DHHCs and APTs regulate the cycle of proteome-wide acylation/deacylation and subsequent cell signaling, impacting cellular homeostasis and function.[10] Moreover, in recent years, both DHHCs and APTs have emerged as targets for the mitigation of human pathologies. For example, the S-palmitoylation and S-depalmitoylation of N-Ras by zDHHC9 and ABHD17, respectively, regulate its activation state and signal propagation and, therefore, could be targeted in N-Ras-dependent cancers.[8,11] Perturbing the S-palmitoylation cycle of STAT3 by inhibiting either zDHHC7 or APT2 activity can preclude TH17 cell differentiation and reduce symptoms of inflammatory bowel disease.[12] In addition, zDHHC20 activity has been implicated in cellular transformation and lung tumorigenesis via regulation of epidermal growth factor receptor (EGFR) signaling, while zDHHC20 is upregulated in colorectal cancer.[13,14] Thus, the disruption of S-acylation represents an emerging strategy for the treatment of disease.

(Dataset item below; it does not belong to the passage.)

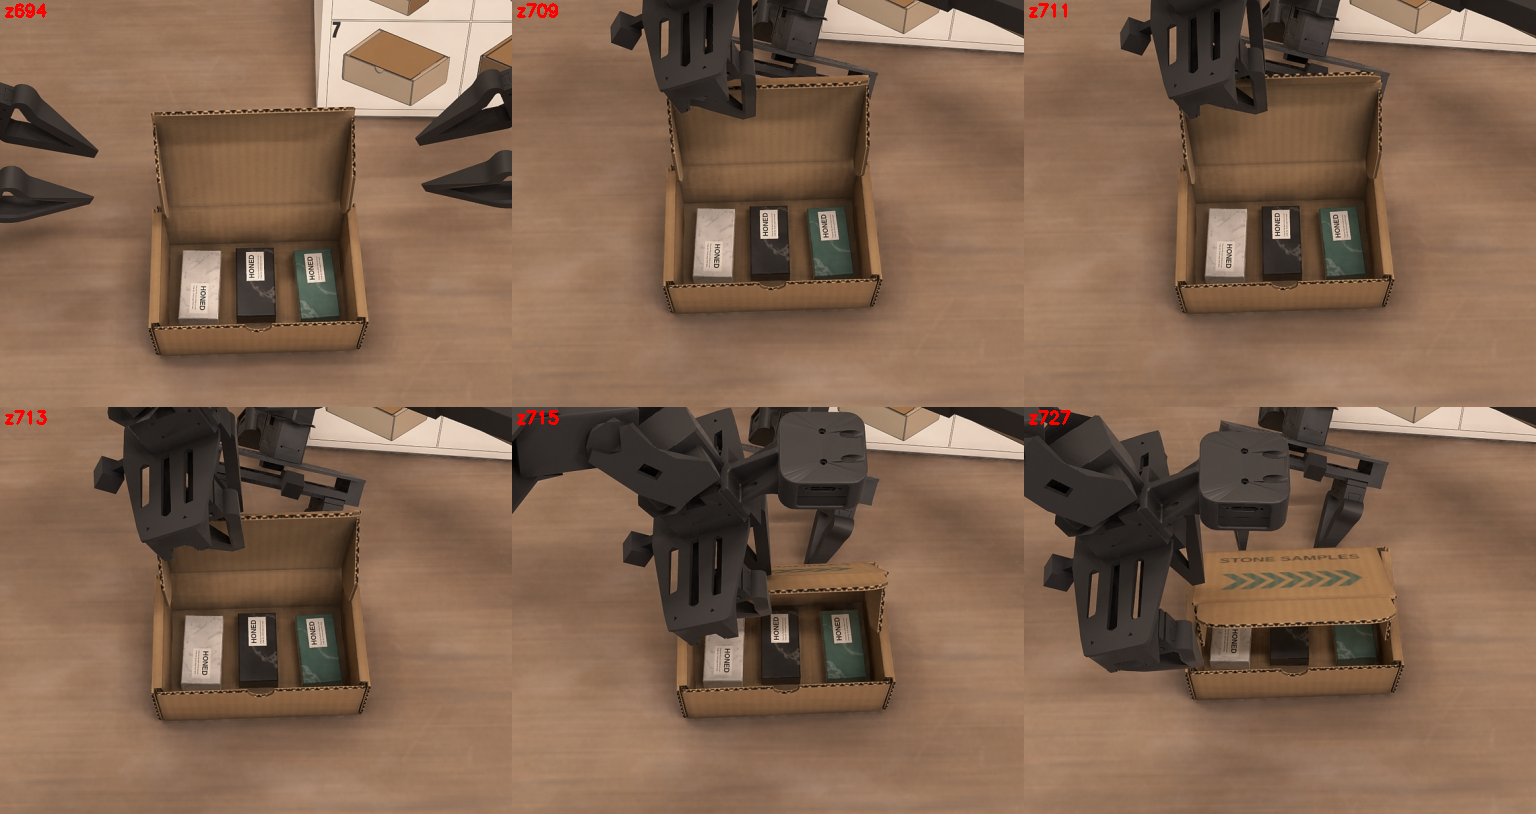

While potent pan-active and isoform-specific S-deacylase (APT) inhibitors exist, parallel tools for the DHHC-PATs —much less molecules with clinical potential remain scant. 2-Bromopalmitate (2BP) is the most commonly used DHHC inhibitor, but low potency, high cytotoxicity, and poor selectivity significantly curtail its applications.[15] Our laboratory recently developed an acrylamide-based DHHC inhibitor, cyanomyracrylamide (CMA), which has decreased cytotoxicity and an altered reactivity profile, compared to 2BP. However, similar to 2BP, CMA is a lipid-based molecule with limited selectivity that targets a broad spectrum of DHHC family proteins, making it unsuitable for probing the biology of individual DHHCs.[16]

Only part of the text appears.